A few weeks back I wrote about my Sony RX10 and how it had to be repaired. The front element had a problem with mould growing on the inside and given the front element is part of a sealed unit ,the entire unit had to be replaced. Rather than use a Sony repair centre I opted to use The Real Camera Company in Manchester. These guys really know their stuff; I purchased my Bronica SQAi kit from them about a year ago.
Having received my repaired RX10, I have been unable to test it properly due to a combination of the weather, a trip to Madeira and having too much work on. At the weekend though I decided to take a walk in the Peak District and took the RX10 along in the hope of giving it a try. As it turned out, the weather wasn’t that good, clouding over quite heavily, and I didn’t shoot any great images. The image at the top of this page is probably the best.
What the trip did allow me to do was evaluate the replaced lens. In short, I’m very pleased. It’s as sharp as my previous lens and I’m confident that the results are much better. The corners are still a little soft, but the central part of the image appears excellent. The other point that I noticed is that more distant detail is now being retained better than with the old lens. Previously, you could see the finer details such as grass and rock turn soft. Now this isn’t noticeable.
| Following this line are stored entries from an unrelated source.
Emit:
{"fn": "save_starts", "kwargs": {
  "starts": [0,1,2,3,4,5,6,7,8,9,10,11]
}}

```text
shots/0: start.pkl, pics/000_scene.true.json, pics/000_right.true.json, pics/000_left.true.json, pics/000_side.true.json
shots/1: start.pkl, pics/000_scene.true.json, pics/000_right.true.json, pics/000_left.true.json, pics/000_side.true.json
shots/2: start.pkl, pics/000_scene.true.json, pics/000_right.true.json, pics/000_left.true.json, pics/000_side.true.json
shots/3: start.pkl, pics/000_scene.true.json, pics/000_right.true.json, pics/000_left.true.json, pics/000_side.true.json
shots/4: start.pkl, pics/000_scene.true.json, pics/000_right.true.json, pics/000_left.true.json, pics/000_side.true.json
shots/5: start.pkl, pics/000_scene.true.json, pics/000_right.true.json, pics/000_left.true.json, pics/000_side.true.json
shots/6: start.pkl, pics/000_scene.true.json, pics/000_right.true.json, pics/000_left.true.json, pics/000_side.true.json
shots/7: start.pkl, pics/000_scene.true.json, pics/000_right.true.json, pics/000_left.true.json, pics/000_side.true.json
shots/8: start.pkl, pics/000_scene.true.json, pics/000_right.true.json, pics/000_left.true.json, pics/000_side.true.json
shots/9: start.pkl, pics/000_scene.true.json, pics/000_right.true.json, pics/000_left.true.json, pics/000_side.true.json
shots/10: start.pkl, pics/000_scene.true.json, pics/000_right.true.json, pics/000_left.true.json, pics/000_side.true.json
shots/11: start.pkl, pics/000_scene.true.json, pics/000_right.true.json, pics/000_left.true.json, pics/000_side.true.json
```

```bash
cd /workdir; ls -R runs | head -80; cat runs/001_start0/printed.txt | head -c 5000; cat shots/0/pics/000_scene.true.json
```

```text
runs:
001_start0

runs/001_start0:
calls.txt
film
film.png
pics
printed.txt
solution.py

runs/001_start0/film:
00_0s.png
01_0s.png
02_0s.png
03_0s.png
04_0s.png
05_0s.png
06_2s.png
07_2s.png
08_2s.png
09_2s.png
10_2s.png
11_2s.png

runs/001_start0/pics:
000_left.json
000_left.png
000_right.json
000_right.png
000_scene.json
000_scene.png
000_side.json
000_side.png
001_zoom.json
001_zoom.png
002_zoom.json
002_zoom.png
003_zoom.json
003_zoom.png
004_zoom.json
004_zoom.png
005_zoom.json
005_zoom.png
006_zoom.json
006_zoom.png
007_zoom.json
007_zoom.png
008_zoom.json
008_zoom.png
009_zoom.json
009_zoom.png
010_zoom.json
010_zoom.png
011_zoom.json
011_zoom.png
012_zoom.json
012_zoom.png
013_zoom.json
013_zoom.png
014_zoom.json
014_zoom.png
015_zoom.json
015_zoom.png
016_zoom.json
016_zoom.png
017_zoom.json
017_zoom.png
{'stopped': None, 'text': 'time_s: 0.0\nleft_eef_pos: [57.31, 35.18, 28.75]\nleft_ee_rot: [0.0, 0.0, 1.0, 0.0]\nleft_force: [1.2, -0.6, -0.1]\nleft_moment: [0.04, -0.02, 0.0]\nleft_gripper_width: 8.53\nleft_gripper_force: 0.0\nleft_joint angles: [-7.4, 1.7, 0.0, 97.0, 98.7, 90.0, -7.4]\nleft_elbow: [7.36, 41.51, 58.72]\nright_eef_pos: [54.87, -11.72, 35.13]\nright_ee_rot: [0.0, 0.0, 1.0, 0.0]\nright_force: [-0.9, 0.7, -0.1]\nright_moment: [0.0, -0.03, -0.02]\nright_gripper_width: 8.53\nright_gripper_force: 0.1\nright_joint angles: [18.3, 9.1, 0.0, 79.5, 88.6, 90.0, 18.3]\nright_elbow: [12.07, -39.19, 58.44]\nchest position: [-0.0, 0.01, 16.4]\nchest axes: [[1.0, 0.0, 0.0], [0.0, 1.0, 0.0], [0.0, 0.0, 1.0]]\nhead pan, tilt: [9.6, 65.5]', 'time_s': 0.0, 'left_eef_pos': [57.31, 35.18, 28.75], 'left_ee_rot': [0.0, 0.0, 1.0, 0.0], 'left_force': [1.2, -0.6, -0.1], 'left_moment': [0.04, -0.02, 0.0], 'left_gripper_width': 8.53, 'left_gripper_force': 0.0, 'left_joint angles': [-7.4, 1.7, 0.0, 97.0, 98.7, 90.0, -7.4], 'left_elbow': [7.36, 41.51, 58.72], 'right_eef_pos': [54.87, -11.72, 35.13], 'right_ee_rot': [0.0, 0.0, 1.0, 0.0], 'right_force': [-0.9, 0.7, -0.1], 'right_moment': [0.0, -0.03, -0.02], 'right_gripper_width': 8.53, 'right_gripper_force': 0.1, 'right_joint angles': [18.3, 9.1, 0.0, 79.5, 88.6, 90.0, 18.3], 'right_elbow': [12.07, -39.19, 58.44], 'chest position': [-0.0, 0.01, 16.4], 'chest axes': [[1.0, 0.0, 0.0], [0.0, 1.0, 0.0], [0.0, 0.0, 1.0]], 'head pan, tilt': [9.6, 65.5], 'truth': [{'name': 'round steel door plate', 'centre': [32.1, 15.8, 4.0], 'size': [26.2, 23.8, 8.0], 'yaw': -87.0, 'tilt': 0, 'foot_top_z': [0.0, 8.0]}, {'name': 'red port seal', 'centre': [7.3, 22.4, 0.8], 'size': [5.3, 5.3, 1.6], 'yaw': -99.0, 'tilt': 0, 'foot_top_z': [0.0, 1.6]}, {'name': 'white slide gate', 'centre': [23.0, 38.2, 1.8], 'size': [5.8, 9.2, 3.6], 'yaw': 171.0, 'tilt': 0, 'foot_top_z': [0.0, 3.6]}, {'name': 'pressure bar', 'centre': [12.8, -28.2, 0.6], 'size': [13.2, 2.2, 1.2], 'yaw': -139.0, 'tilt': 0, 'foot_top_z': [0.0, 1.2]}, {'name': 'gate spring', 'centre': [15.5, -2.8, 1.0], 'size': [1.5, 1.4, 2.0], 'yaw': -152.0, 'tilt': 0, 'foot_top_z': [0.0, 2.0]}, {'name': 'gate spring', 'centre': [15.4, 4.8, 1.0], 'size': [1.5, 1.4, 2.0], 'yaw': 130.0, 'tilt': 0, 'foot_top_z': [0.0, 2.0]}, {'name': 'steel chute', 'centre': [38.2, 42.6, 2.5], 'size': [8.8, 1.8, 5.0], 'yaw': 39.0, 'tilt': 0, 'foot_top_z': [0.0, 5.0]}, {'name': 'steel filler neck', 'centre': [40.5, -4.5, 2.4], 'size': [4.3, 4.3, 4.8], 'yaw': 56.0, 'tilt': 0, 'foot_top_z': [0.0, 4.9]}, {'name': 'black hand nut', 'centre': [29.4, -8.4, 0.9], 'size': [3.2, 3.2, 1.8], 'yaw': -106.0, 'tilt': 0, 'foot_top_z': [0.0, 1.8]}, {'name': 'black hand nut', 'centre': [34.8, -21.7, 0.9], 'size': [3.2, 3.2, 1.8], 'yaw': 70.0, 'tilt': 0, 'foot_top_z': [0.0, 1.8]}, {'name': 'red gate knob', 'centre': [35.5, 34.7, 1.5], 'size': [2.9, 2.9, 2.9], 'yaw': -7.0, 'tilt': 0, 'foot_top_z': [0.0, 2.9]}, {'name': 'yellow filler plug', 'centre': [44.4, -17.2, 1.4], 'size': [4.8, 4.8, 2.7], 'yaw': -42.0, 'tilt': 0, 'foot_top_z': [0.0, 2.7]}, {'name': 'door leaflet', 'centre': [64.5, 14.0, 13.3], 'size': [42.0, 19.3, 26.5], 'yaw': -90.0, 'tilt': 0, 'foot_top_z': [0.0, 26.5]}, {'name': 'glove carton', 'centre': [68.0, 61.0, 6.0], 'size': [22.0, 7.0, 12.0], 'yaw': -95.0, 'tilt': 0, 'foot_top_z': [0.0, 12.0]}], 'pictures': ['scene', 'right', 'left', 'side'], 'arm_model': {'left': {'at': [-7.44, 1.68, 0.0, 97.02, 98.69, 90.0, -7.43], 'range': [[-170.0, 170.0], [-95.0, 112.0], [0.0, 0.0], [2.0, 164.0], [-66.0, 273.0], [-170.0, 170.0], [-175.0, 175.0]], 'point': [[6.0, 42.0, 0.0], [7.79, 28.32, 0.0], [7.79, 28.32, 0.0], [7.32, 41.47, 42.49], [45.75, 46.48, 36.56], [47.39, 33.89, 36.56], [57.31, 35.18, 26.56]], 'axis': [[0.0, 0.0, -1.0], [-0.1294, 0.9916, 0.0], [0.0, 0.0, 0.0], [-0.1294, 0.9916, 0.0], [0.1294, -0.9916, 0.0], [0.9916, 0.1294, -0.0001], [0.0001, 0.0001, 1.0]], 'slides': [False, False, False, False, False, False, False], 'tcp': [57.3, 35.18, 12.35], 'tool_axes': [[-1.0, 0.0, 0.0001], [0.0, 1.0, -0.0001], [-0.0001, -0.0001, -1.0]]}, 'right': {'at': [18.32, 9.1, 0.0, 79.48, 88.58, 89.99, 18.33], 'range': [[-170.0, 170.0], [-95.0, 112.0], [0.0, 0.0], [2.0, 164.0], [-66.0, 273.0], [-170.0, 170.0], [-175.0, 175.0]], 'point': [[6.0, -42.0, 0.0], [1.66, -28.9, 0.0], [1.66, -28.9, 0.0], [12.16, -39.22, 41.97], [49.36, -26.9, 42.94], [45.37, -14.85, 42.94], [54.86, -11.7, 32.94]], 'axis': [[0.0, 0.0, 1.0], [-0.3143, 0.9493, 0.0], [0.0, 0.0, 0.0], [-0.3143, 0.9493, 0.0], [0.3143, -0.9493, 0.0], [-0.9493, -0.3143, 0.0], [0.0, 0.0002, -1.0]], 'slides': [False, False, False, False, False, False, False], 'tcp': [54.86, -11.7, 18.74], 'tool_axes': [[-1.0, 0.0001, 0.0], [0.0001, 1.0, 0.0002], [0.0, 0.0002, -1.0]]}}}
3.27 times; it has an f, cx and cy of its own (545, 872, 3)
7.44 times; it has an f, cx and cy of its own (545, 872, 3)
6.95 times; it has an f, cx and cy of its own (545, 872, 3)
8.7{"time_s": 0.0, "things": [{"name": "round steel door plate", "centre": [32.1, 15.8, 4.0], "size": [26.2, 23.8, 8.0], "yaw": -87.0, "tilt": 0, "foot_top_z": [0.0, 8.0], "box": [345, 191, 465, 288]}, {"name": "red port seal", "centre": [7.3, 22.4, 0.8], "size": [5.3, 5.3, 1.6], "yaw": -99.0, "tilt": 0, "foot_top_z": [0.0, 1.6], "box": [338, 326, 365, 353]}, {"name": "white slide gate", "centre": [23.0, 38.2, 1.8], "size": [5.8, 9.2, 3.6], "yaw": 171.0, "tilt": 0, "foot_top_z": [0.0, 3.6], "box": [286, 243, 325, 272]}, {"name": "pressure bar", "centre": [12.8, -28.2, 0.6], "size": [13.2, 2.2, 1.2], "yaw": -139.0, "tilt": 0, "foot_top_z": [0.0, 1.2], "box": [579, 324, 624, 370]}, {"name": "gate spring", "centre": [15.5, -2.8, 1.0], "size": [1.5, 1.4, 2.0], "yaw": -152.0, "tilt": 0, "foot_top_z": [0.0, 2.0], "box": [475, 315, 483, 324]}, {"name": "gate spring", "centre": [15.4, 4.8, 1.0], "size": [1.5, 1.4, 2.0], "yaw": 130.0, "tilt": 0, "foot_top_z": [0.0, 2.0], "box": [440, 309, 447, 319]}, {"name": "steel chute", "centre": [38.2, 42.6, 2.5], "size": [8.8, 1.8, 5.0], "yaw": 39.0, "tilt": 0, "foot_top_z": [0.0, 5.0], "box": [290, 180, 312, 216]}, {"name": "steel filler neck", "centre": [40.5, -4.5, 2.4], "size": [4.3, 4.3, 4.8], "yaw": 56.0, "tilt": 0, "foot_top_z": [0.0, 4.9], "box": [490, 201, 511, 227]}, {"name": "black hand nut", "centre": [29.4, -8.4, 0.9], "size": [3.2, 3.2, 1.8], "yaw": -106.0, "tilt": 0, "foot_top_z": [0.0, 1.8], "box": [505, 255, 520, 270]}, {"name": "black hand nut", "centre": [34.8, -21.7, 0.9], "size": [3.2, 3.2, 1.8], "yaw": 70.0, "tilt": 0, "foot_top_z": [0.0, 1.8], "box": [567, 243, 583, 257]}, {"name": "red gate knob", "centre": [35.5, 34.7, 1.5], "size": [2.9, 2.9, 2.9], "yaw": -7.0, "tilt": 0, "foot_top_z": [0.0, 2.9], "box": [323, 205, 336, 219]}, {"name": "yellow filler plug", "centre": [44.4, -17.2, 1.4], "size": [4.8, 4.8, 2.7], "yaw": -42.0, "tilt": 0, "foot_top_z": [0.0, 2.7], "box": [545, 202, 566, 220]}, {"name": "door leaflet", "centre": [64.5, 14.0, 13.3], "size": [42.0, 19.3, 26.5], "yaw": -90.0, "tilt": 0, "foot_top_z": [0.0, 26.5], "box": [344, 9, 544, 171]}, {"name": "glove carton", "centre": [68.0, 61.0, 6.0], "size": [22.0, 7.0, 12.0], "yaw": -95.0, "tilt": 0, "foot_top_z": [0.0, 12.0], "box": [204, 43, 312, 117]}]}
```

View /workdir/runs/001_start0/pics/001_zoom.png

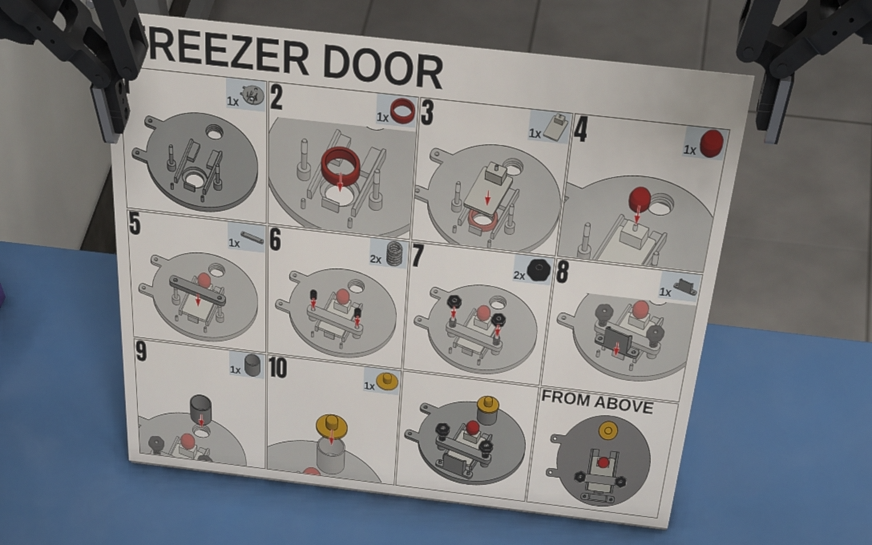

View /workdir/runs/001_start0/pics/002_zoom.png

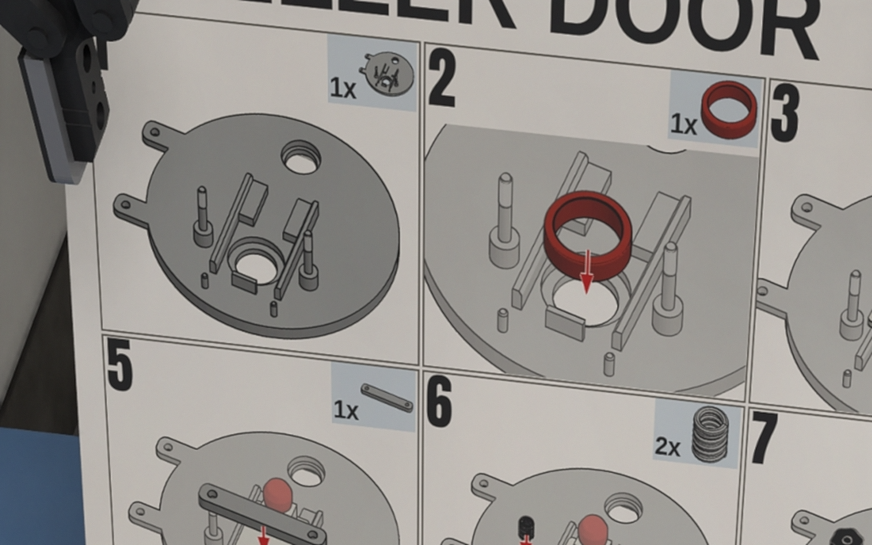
I’m feeling very happy about my decision to have the camera repaired – it was certainly cheaper than replacing it. Could I do without the RX10? Yes. Do I want to? No way, it’s a brilliant camera and perfect for a walk in the countryside.
8 thoughts on “Checking my RX10”
Glad to hear that your camera is functional again. I didn’t see a mention of it, but how do you store your RX10? I keep both of my Olympus cameras in dedicated camera bags, but my Sony RX100.3 is kept in a dresser drawer for quick grabs. I’ve noticed some weird patterns on the LCD screen, and I wonder if heat and/or humidity are the culprits. I haven’t seen any mold, but since reading of your issue I started keeping it a bag. Regards, Jim
Thanks Jim. The RX10 is on a shelf most of the time although sometimes its kept in a camera bag. Disussing equipment storage with people at the Real Camera Company they recommend storing the camera where air can circulate, the atmospher is dry and there is light. Mould doesn’t like anything of these things. They don’t recommend storring in a camera bag or it you do, remove the equipment from time to time.
Nice to see you using the RX10 again Robin. This week I’ve sold all my Sony a6000 gear and have picked up the RX100v. Looking at all my images I have to say the ones I’ve taken with my old RX100 iii have been my favourite due to me taking the little RX everywhere with me before selling it for the a6000. Hope you have a great weekend mate 👍
Thanks Richard. I hope you enjoy the new RX100. It’s a great little camera and so easy to carry. I recall using mine a lot when I went to Death Valley.
Here is the RX10 review page from DPReview that shows the loss of 1 stop of highlights at ISO 80 & 100. https://www.dpreview.com/reviews/sony-cybershot-dsc-rx10/9 ( scroll down to the ISO Expansion section).
I hope you will start using your Rx10 again using this info as it may dramatically affect your overall results with the 2/3 stop faster shutter speeds and 3.5 stops above middle gray (instead of 2.5), at the true base ISO of 125. I know that you have been using higher ISO’s all along as well off tripod in less favorable light and wind.
I’m not a RAW user and you may have corrected for it in post. It may only make a noticeable difference in images shot toward the sun but you may have been changing the overall color palette and why you got the rich colors you mentioned(and why people prefer the ‘Canon look’!), I would think your Raw workflow would be easier and we would get to see more of the superb imagery you get with it.
I felt I should get this out to you and others here right away. I was thinking the lower settings might improve noise like a D810 at ISO 64 but being a review geek I know most DC’s lose DR. I am glad I checked as this is critical in these smaller sensor cameras that need all the help they can get.
Thanks for the great site, Robert.
Firstly, I wasn’t aware that the base ISO was 125. This does though make some sense as in Auto mode the camera selects 125. The reason I use ISO80 is that I feel it gives me a cleaner image. I would agree the dynamic range is probably reduced as this tends to happen when you move away from the base ISO. You actually see this clipping come in quite quickly with the cameras zebra feature but when you get the RAW file back for processing it usually has more headroom for processing. I also tend to shoot using ND Grad filters so this highlight dynamic range tends to be less important. Having said all this, I will try shooting using the ISO125 setting more often to get a better feel for what is going on. Thanks for sharing the tip.
The cleaner results at ISO 80 would be welcome . I doubt the colors would be any different on 2nd thought as most landscape and blue sky colors are mid tones. Thanks again, Robert
I agree, I suspect it wouldnt make much difference to the colours. The colours I achieve are due to shooting in RAW and applying the Sony Colour Profiles in Lightroom. They really are very good.